Pájaros de Jamaica por Luis Pancorbo

El "Doctor Bird", el pájaro nacional, era considerado por los indios taínos como la encarnación de las almas de los antepasados.

Luis Pancorbo

?Ir de islas tiene la ventaja de poder recordar casi todo. Un pájaro, un pez, un café (mejor si es Blue Mountain) o la sonrisa de alguien. Al final a uno le queda lo más intransferible del lugar, y supongo que eso me ha ocurrido en Jamaica con la vibratibilidad. Todo vibra y no sólo por los ríos de Dunn y otros que se deshacen en cascadas, ni por las aguas bioluminiscentes de la laguna de Falmouth, ni por las latas percutidas para intentar sacar un reggae de Bob Marley. Para vibrátiles de verdad, ahí están los pájaros de Jamaica, un paraíso para el observador y el ornitólogo con hasta 28 especies endémicas, la mayor cifra del mundo para una isla de su tamaño.

Entiendo que el naturalista Philip H. Gosse no saliera de su asombro en una isla donde oía gritar a una bandada de cuervos y le parecía "como media docena de galeses peleando". Luego le nació un hijo, Edmund, que no perdonó a su padre que escribiera en su Diario el día de su nacimiento: "E. ha dado a luz a un hijo. He recibido la golondrina verde de Jamaica". Con el tiempo Edmund tomó impulso de esa nota para fustigar a su progenitor, un hombre por otro lado deseoso de conciliar las edades geológicas reales (las que registraba por vez primera Charles Lyell) y las edades de la Creación bíblica. Borges no dejó escapar esas inquisiciones del tiempo al hilo de Gosse.

Hay, pues, un buen número de personas que se desvive por admirar a la golondrina verde de Jamaica, pero lo realmente imperdonable sería no ver el vuelo del pájaro mosca, habiendo además 320 especies de colibríes en la isla caribeña. El pájaro mosca aletea con todas sus fuerzas como si la vida le fuese en ello. Una ansiedad volátil de esa naturaleza sólo la encuentra uno en los calamares de la bahía Runaway. Te miran con esos ojos incrédulos que tienen al final de su cabezota de colores jaspeados, sin parar de menear la aleta que les ribetea el cuerpo.

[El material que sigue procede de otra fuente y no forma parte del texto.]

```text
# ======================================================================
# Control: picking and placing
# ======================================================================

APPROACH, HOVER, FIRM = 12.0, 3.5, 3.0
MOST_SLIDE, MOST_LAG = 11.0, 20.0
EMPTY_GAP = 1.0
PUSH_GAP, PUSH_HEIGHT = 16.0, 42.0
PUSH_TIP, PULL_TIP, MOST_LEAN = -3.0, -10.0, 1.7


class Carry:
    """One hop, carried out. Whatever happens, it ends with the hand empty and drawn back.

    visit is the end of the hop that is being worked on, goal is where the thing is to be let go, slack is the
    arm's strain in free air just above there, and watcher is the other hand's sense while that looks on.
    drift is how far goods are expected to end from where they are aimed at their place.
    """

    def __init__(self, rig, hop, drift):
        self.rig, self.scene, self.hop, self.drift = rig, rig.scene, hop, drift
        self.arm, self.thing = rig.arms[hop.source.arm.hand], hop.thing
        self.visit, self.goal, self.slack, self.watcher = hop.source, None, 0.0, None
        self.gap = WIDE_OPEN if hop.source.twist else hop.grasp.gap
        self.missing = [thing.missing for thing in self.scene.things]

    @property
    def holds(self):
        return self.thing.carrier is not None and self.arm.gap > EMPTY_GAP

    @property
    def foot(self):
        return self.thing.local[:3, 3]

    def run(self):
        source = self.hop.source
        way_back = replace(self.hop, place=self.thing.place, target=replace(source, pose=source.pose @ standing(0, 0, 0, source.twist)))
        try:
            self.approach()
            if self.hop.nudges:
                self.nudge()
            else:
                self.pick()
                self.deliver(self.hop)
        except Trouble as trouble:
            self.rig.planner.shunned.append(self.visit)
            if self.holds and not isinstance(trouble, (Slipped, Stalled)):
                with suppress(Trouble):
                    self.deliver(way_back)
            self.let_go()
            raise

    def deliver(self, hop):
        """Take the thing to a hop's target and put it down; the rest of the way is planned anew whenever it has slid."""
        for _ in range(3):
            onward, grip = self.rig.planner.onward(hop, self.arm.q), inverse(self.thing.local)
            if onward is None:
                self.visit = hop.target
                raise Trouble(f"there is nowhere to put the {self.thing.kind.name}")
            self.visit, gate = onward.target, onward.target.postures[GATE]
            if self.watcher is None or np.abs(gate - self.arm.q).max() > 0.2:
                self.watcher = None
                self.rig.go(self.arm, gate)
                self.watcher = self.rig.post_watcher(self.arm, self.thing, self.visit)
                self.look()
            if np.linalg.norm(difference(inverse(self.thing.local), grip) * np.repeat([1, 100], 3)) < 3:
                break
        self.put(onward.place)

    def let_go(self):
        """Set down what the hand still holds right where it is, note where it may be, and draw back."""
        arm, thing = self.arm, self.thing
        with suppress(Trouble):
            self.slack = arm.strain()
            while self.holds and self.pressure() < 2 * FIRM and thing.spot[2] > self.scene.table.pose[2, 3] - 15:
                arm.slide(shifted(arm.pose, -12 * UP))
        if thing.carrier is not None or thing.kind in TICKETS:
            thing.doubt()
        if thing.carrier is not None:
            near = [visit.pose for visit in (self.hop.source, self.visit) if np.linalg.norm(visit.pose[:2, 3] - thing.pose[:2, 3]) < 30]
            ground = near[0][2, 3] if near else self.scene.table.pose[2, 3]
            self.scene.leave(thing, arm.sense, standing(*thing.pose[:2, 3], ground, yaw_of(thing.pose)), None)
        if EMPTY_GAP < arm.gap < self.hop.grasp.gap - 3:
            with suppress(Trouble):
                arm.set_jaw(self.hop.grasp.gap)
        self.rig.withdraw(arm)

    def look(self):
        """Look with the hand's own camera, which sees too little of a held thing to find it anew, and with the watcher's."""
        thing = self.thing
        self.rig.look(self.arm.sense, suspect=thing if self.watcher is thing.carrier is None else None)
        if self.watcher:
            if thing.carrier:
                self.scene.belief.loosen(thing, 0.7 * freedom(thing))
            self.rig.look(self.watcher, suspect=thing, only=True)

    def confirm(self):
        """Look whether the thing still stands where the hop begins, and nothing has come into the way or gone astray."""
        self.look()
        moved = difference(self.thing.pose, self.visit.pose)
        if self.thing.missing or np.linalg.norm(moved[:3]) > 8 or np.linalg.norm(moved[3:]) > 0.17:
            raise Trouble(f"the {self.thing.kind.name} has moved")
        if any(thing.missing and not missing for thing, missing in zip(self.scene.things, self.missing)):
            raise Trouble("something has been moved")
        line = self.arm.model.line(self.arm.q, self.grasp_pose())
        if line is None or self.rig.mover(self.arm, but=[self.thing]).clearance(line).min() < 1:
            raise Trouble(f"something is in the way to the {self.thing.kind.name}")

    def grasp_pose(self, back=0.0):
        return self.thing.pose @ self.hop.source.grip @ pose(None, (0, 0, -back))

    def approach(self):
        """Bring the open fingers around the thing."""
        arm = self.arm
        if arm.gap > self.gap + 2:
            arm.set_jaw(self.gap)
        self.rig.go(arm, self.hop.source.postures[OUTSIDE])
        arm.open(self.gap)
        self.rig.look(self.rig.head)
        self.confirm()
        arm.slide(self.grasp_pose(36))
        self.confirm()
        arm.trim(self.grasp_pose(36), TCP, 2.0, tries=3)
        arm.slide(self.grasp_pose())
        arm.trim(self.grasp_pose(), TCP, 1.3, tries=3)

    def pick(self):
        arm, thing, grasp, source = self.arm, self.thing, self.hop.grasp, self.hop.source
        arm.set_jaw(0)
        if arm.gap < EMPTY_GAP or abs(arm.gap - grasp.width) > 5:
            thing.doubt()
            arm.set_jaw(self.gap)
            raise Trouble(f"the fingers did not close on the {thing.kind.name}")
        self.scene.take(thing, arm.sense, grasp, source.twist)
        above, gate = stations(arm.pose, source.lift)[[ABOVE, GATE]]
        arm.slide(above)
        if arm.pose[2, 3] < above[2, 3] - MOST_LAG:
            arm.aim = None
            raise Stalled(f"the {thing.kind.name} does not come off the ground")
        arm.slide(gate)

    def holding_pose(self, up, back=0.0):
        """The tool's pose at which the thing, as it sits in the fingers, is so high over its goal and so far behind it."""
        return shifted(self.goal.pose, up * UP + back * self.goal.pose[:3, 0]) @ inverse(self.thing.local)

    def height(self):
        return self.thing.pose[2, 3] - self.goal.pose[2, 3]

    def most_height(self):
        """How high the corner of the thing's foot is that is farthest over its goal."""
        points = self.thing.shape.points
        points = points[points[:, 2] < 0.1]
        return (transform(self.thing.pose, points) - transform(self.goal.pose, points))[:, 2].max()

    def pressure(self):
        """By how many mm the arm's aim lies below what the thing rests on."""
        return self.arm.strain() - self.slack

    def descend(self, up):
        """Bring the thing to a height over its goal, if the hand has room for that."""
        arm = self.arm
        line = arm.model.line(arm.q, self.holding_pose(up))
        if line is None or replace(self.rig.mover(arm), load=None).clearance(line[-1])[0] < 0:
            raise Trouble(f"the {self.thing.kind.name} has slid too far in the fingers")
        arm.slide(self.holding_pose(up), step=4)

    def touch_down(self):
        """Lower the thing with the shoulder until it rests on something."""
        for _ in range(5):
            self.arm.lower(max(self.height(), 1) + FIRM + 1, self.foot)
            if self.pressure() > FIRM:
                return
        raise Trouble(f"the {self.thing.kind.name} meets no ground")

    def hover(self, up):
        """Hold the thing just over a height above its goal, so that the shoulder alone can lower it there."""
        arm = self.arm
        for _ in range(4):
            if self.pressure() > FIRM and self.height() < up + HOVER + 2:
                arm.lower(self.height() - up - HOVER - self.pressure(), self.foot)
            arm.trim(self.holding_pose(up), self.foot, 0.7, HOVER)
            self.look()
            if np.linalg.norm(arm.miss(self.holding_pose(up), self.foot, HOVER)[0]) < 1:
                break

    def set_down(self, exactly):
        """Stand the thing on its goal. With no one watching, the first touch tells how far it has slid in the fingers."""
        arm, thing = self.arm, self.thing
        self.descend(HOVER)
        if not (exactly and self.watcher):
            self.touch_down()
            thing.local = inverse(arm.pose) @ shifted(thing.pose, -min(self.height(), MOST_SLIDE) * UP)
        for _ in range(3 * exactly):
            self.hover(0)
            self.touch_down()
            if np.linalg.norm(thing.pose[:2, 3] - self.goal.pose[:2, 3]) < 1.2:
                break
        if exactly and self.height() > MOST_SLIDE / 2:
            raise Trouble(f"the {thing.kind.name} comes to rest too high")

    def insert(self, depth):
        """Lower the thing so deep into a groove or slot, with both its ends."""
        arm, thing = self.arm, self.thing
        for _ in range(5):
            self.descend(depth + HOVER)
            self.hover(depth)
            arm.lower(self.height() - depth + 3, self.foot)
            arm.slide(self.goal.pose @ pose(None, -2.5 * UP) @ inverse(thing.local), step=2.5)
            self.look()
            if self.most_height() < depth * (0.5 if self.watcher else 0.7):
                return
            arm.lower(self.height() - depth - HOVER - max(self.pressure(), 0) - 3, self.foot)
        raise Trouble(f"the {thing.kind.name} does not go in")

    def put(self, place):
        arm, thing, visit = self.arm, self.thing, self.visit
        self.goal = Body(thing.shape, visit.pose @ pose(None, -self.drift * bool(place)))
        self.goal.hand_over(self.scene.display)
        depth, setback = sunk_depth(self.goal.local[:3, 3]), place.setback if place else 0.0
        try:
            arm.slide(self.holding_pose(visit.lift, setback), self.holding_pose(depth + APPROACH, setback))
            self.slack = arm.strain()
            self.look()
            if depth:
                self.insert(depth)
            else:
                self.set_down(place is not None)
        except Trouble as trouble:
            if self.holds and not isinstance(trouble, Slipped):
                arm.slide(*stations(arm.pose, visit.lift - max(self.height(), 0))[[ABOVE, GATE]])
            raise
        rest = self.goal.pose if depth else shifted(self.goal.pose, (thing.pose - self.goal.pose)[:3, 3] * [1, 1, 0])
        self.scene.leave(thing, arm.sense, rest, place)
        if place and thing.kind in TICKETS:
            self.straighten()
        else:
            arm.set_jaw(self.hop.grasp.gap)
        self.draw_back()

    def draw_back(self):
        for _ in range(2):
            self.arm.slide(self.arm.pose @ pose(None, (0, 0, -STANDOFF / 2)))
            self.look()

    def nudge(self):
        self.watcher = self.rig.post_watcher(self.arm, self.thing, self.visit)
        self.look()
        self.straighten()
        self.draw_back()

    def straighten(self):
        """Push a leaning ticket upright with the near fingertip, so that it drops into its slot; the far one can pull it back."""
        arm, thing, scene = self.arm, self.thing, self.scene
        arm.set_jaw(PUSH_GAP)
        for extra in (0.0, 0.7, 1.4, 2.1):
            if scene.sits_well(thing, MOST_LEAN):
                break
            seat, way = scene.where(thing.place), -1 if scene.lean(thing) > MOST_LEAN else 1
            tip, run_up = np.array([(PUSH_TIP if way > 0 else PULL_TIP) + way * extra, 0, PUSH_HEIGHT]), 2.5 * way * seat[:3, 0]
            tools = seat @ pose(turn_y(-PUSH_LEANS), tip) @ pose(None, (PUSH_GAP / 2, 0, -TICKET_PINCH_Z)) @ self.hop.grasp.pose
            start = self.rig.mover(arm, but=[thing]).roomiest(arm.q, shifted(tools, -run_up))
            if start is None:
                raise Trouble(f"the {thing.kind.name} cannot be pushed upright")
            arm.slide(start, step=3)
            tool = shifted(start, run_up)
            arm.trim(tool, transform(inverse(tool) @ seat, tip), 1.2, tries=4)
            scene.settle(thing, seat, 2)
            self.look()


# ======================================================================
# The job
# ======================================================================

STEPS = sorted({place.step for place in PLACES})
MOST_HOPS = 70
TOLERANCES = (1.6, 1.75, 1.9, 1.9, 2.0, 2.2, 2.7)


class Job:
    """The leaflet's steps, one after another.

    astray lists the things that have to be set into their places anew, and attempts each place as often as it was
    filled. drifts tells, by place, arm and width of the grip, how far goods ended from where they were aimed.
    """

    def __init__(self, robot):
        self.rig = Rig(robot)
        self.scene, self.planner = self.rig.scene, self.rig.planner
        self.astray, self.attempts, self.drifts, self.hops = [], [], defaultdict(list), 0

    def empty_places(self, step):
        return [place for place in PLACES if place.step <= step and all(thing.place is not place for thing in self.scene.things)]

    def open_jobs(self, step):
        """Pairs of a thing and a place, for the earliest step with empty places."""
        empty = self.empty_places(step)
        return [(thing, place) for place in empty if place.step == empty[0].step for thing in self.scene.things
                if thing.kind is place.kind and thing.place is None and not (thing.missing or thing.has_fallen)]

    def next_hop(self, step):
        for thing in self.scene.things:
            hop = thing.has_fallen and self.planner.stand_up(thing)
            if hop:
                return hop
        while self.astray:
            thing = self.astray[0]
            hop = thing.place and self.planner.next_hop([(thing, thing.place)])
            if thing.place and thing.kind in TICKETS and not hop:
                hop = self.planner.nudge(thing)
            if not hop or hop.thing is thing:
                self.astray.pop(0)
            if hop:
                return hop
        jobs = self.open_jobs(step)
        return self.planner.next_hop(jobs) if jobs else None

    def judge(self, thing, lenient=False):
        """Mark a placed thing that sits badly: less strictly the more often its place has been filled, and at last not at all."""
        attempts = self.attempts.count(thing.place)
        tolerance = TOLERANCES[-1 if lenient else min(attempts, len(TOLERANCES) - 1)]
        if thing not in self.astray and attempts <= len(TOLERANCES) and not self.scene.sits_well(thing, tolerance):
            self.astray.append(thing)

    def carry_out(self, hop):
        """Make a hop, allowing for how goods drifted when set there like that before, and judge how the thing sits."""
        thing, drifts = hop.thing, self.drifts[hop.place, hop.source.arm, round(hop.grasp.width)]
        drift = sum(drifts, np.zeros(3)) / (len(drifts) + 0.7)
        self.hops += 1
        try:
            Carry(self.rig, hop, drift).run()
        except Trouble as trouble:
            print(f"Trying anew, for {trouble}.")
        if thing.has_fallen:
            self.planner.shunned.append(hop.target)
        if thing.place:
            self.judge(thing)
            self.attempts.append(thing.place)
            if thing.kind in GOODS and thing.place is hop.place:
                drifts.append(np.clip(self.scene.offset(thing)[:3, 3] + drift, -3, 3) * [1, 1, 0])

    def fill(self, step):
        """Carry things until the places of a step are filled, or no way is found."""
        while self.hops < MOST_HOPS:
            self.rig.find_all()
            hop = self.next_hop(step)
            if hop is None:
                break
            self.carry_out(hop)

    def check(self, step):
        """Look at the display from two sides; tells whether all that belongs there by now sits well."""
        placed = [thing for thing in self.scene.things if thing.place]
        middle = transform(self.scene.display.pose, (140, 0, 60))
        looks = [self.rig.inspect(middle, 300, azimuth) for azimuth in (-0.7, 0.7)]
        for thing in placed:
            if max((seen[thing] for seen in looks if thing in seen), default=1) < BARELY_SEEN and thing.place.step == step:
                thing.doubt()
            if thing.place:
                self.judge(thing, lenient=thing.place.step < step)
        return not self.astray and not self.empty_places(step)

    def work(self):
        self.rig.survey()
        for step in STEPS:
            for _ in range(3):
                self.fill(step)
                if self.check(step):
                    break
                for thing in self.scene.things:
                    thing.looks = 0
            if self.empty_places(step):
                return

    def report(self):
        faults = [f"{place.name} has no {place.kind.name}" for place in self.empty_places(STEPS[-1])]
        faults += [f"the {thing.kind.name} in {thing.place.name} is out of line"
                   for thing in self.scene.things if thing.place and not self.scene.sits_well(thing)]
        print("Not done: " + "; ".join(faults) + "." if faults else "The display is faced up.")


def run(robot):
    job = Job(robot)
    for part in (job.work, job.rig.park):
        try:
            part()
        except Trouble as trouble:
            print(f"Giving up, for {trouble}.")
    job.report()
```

El gran vibrátil de Jamaica es de todos modos el Doctor Bird, el pájaro nacional, todo un señor colibrí. Lo veo en una casa llena de penumbra y flores de Anchovy, o Anchoa, buen nombre para un pueblo de las colinas al sur de la bahía Montego. Por el mar de Jamaica corren los colibríes y por el monte los calamares. A alguien de Anchoa se le ha ocurrido montar la Estación de Alimentación de Pájaros Rockland y con lo mismo se anima al visitante a empuñar un frasco de agua azucarada, mano de santo para que acudan los pájaros mosca a libar. No sólo no se espantan sino que aburren sus exhibiciones glotonas, a excepción tal vez del Doctor Bird, con su larga cola de plumas esmeraldinas. Todo un espectáculo, porque puede volar hacia atrás (como los calamares), mientras afinando el oído se escucha su humming, o zumbido, del que toman su nombre los humming birds, colibríes en inglés. No me extraña que los indios taínos considerasen sagrados a los Doctor Bird en cuanto a encarnación de las almas de los antepasados. Qué mejor destino para un pájaro, también conocido como picaflor, aunque en Brasil, más galantes, lo llaman beija-flor, besa-flor.

Para ver algo así no es necesario alojarse en el Round Hill Hotel and Villas, donde cantaba Noel Coward y le acompañaba Cole Porter al piano, y donde lo mismo iba John Kennedy y Grace Kelly que John Gielgud. Tampoco es moco de pavo el Half Moon Resort de Montego Bay, donde se dejan caer Isabel II, Gwyneth Paltrow, Clinton o Johnny Depp. Uno está donde le han llevado los hados y los dólares jamaiquinos, y está desayunando lo que parece ser unos huevos revueltos. Otro chasco y no vibrátil. Es ackee with saltfish, es decir, bacalao con una fruta que cocinada tiene la costumbre de convertirse en una especie de tortilla (por eso lo llaman fruto de huevo en Panamá, y árbol de seso en Cuba). Lo único es no comer verde el ackee, sino cuando se abre su cúpula rosada y aparecen sus tres grandes semillas negras, como ojos de cangrejo asustados. De lo contrario tiene un tóxico potente, la hipoglicina, algo que te dejaría sin poder ver cómo vuelan los colibríes y los calamares.